I sat down shakily on the door stoop.
“Fool!” I whispered to myself.
She tore a strip of birch rind off the junk and, holding it taut between her thumbs and forefingers, held it to her lips and blew on it, startling the air with a sharp whistle. She barked out laughing as I cringed, and giving her a bit of a smile, I rose from the stoop and idly walked up over the bank onto the road. Once there, I turned towards Haire’s Hollow and kept walking. There was nothing I wanted to do, and no one I wanted to see. Yet I kept walking. The sun popped a ray over the south-side hills, brightening the sky and chasing the morning shadows from around my feet. A thin dribble of smoke spurted from Aunt Drucie’s chimney, and I hurried past, not wanting her to see me walking by and not dropping in for tea. I kept walking, keeping to the smooth, rutted tire tracks. Down the last part of the hill, then along the road through Haire’s Hollow, past May Eveleigh’s store, the reverend’s house—empty, now, with Mrs. Ropson visiting Sid in St. John’s—the wharf, the spot on the water where Old Joe’s boat used to float. I paused for a moment. Doctor Hodgins was squat on the beach nearby, putting the finishing touches to a fresh coat of kelp-green paint on Old Joe’s boat, hauled up and flipped over, its keel to the sun. Past the clinic, the schoolhouse, the jailhouse, Shine’s makeshift grave on the hill just outside the graveyard, long since filled in and with a piece of clapboard nailed to the tree above it, like a tombstone, with the words “Guy Fawkes” stroked on it in white paint. And finally, the church.

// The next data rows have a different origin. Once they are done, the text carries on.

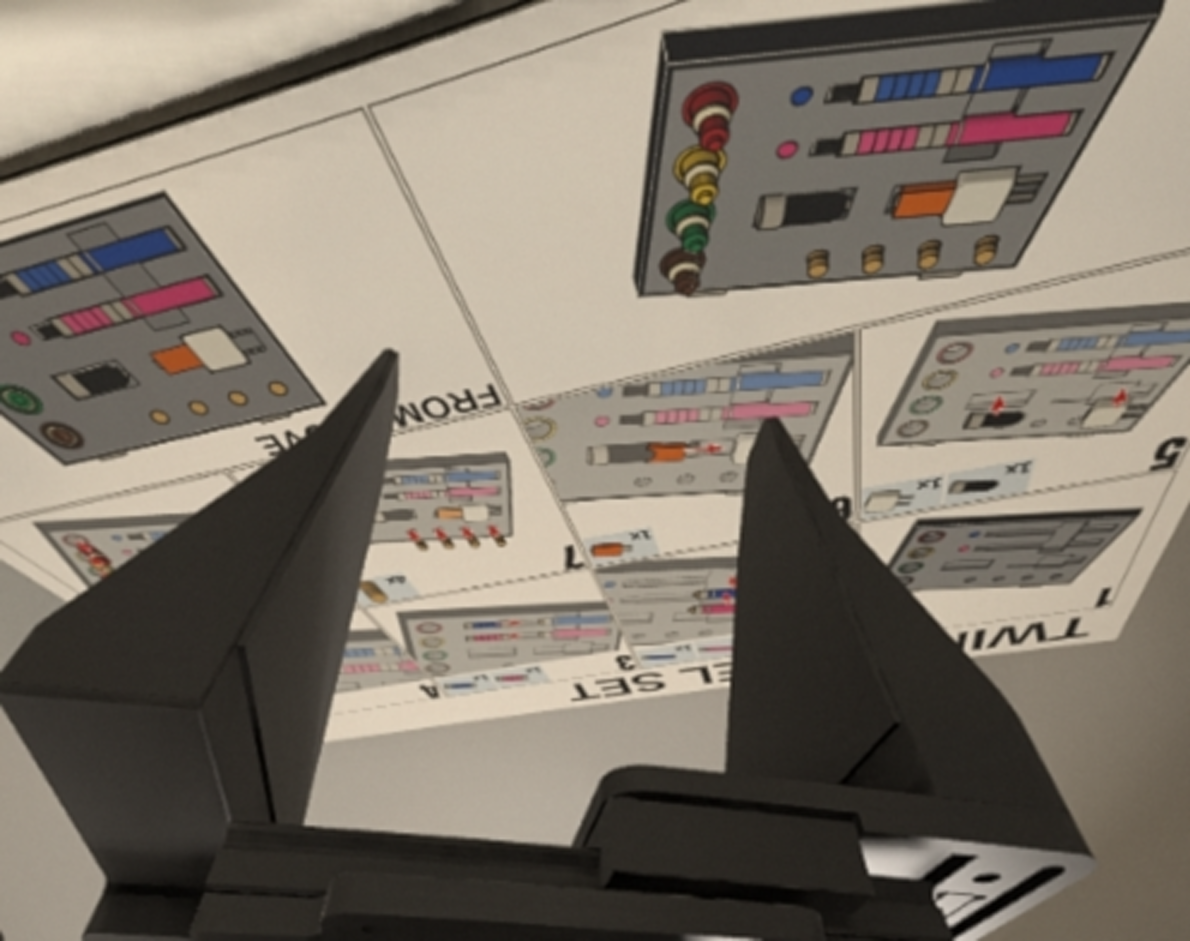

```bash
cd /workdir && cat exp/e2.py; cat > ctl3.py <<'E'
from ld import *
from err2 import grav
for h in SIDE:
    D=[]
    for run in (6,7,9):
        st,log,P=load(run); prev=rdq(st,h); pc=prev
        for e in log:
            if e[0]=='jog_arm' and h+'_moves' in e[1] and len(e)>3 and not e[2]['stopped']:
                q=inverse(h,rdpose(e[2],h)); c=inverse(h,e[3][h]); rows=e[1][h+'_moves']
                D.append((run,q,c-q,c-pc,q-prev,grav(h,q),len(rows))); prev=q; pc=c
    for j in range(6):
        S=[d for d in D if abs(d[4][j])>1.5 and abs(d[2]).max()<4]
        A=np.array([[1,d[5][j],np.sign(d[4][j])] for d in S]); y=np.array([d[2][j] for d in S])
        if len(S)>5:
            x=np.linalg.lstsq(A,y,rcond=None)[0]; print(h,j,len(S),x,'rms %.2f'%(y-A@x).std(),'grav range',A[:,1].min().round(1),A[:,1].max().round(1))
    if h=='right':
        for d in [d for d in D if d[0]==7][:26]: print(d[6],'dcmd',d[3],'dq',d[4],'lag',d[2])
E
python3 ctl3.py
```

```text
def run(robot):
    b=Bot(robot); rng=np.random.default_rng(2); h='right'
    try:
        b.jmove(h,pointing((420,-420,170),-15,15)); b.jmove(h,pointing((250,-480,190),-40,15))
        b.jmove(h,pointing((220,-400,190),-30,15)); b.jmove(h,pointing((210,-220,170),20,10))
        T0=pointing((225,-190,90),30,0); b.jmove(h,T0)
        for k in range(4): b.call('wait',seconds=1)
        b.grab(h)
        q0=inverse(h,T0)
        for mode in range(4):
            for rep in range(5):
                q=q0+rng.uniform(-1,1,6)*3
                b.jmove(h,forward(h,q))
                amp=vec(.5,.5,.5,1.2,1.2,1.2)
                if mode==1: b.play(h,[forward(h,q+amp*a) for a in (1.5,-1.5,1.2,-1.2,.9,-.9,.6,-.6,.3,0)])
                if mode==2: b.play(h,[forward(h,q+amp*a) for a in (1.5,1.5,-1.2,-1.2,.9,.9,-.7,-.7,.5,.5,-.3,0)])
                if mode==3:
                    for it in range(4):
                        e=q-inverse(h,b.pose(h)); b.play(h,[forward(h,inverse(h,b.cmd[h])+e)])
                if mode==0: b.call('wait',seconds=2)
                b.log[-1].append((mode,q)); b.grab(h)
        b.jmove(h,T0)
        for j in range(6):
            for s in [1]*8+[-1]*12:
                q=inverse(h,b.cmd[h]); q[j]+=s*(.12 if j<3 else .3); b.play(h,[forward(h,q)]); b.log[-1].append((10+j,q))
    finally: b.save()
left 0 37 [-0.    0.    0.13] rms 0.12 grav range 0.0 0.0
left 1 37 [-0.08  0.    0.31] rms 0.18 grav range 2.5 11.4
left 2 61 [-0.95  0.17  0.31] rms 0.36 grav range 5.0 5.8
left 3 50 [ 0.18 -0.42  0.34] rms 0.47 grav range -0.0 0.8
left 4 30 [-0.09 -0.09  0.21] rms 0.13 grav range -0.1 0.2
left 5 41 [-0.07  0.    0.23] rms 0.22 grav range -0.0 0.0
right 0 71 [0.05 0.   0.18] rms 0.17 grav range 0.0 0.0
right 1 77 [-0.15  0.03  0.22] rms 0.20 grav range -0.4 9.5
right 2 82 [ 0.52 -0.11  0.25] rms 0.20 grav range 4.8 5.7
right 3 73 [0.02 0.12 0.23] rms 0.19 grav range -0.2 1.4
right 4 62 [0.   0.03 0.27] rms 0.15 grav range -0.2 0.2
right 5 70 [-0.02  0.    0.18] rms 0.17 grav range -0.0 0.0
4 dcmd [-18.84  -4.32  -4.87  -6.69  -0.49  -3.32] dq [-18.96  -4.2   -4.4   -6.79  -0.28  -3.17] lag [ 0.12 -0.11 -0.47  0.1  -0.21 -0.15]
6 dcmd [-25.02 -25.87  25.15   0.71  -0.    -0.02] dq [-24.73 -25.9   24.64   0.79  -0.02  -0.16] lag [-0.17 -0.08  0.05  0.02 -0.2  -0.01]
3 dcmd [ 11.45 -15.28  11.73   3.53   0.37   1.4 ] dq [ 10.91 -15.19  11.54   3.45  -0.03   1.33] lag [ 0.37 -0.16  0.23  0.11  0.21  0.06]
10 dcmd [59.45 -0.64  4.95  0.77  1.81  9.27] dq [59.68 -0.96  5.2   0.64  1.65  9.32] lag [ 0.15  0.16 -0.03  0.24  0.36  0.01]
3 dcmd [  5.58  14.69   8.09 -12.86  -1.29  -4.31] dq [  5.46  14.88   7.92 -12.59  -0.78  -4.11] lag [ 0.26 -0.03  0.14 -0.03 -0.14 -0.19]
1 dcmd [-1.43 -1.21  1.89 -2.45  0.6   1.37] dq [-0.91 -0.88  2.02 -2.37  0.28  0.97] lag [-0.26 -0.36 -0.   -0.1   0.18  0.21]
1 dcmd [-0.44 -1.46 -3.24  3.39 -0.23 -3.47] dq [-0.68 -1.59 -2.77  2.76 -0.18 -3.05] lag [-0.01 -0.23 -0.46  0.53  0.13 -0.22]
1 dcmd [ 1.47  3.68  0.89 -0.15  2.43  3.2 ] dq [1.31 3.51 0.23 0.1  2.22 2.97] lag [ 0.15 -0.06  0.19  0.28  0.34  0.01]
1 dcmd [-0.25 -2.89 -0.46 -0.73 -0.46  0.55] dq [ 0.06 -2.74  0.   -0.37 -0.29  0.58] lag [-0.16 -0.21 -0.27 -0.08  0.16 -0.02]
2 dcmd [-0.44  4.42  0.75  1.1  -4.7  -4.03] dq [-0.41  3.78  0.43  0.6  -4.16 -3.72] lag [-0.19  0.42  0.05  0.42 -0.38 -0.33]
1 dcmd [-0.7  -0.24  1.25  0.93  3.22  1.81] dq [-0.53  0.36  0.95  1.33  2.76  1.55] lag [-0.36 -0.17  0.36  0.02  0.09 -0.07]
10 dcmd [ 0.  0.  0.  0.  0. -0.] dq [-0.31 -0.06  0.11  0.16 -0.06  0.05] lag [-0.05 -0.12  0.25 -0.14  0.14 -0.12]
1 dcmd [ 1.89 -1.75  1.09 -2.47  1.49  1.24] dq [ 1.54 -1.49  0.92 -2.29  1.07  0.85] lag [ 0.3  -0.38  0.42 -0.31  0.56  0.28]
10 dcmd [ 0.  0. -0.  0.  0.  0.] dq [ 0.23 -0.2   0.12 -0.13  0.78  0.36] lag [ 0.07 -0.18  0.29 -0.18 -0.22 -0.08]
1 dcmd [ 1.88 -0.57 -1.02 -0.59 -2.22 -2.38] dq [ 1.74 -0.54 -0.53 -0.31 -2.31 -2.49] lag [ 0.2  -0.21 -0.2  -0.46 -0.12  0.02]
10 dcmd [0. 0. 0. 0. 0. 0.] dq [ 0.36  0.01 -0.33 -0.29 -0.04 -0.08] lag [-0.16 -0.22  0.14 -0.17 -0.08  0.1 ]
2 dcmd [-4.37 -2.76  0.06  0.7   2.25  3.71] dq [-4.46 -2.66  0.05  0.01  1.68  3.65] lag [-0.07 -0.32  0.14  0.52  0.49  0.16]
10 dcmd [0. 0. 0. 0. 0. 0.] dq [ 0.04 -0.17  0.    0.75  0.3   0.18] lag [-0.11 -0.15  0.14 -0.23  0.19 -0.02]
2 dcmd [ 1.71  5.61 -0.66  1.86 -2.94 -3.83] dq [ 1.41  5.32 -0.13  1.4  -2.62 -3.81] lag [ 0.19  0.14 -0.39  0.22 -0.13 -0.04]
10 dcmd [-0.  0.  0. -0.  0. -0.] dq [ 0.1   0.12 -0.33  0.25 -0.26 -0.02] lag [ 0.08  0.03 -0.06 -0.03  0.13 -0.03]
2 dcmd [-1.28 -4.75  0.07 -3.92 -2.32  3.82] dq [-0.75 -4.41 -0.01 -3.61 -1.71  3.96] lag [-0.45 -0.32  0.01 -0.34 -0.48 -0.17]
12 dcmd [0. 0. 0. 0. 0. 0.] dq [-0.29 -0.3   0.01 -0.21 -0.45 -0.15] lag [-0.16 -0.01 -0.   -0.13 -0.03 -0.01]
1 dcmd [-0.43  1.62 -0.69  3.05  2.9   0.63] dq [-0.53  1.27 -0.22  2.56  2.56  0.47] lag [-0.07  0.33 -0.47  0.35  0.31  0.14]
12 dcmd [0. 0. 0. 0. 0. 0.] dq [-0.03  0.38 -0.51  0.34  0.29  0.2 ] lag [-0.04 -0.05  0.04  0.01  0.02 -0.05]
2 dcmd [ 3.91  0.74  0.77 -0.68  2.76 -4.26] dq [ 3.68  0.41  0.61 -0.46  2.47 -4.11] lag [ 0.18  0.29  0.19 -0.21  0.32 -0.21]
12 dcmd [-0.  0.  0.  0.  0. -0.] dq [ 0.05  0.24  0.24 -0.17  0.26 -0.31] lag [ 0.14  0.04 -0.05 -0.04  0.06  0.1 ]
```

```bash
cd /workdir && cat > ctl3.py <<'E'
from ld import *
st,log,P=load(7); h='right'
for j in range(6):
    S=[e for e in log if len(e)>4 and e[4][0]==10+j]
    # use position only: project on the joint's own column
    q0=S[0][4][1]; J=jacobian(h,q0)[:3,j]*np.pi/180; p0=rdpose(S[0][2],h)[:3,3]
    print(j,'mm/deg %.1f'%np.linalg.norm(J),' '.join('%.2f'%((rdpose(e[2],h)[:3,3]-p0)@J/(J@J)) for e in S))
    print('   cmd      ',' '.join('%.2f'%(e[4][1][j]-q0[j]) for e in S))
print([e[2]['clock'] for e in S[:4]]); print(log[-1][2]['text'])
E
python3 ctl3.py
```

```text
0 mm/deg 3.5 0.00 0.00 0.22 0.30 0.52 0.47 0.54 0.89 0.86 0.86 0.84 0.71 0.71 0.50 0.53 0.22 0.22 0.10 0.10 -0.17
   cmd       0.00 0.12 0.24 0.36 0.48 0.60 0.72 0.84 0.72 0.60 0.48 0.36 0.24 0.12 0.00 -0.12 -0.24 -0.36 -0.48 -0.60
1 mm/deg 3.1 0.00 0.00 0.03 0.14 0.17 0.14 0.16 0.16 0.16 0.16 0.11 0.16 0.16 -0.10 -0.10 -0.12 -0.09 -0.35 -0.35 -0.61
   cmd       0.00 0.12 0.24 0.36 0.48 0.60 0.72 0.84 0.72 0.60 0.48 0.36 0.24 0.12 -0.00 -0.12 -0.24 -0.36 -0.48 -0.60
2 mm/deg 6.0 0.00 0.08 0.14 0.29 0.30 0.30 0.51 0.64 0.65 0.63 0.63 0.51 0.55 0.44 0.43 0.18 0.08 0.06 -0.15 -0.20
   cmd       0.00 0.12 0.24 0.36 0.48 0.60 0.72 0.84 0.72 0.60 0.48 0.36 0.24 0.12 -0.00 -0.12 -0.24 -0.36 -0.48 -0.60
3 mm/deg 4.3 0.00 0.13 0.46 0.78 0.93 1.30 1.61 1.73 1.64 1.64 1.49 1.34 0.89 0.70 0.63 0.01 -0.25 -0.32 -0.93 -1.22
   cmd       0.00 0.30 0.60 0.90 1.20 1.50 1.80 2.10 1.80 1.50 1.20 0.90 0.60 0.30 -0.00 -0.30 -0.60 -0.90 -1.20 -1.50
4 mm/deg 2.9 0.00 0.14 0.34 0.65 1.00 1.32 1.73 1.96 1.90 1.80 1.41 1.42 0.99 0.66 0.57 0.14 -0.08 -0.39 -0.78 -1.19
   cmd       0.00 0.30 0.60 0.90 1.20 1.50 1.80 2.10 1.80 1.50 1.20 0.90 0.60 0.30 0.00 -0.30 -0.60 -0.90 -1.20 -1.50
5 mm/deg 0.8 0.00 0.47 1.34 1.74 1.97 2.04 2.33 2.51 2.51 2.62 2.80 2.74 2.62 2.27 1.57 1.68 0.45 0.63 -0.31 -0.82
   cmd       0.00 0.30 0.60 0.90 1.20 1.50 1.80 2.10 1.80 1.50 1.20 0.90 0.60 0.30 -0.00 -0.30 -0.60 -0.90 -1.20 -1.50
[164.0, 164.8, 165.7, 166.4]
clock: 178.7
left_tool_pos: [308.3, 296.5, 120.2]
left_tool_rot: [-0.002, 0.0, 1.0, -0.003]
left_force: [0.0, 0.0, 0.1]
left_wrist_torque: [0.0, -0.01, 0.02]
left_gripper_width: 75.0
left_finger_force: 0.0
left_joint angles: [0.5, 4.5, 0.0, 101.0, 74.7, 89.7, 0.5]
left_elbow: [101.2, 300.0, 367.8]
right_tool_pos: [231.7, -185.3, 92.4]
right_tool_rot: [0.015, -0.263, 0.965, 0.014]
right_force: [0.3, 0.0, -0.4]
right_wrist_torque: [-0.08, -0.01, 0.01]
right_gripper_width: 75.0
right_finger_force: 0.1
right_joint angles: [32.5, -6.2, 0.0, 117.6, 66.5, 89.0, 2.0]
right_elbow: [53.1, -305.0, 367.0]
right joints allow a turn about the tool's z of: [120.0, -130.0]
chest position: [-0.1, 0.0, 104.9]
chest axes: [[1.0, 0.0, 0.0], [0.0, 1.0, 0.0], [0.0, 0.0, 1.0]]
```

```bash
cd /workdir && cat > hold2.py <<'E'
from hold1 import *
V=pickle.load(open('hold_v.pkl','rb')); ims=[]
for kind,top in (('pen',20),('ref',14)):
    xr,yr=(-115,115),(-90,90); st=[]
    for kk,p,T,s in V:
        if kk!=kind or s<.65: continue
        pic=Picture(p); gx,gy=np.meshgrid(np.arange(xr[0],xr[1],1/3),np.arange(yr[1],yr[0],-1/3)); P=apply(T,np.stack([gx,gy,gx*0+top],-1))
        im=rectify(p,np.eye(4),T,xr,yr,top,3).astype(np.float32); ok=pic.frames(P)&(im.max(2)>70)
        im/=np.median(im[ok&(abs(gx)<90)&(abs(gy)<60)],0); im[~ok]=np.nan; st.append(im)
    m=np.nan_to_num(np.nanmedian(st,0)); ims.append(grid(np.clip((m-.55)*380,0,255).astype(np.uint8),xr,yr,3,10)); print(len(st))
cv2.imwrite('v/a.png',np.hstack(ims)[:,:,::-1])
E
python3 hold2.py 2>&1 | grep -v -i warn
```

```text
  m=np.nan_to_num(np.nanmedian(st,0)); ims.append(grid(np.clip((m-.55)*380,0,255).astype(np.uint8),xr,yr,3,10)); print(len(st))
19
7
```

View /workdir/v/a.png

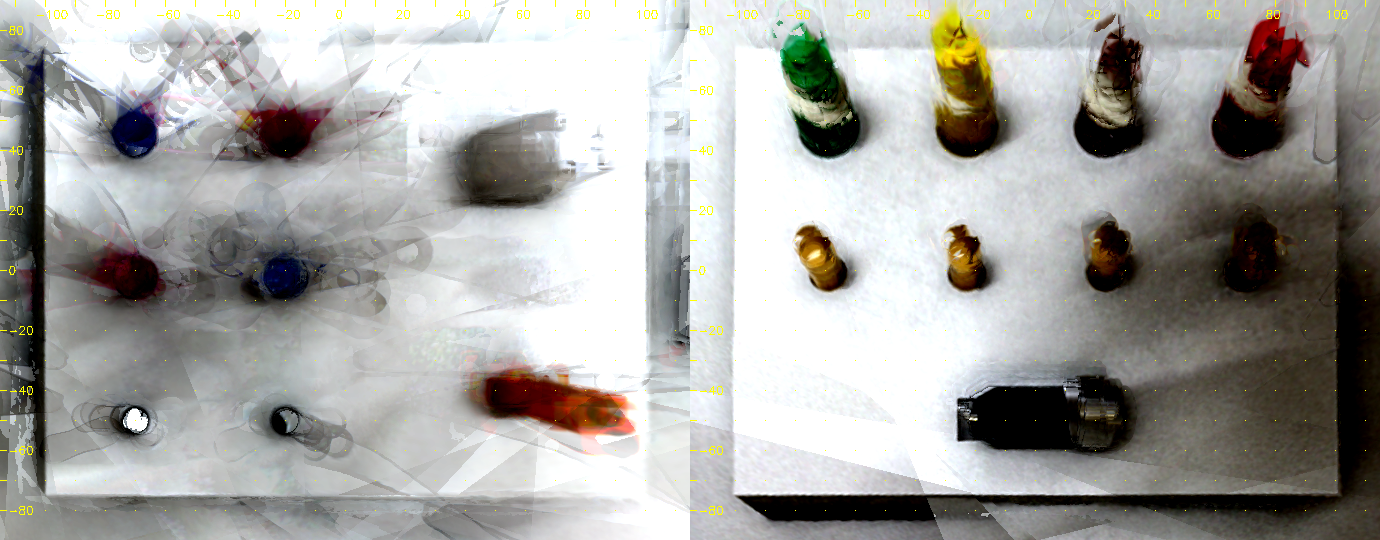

My step slowed. Then, without further thought, I walked up to the door and pulled it open. It was dark, shadowed inside, and silent. My breathing became shallow. Reaching out my hand, I trailed it across the back of the pew where Nan, me and Josie use to sit, as far away from the Reverend Ropson and his pointing finger as we could get. Slowly, I started walking up the aisle, my breathing of a sudden coming so fast I could scarcely keep up with it, past the pew where Margaret Eveleigh and her best friends sat, and then, where the upper-ups sat, and the very front pew where I sat with Doctor Hodgins the day of Nan’s funeral. I stopped there, looking up at the pulpit. I half expected to see the reverend standing there, his eyes raking over the congregation as he preached hell and damnation, and his tongue flicking over dry, bloodless lips. Surprisingly, I neither saw nor heard anything, only silence, muted, heavy silence. The door creaked open behind me, but I didn’t turn, knowing who it would be.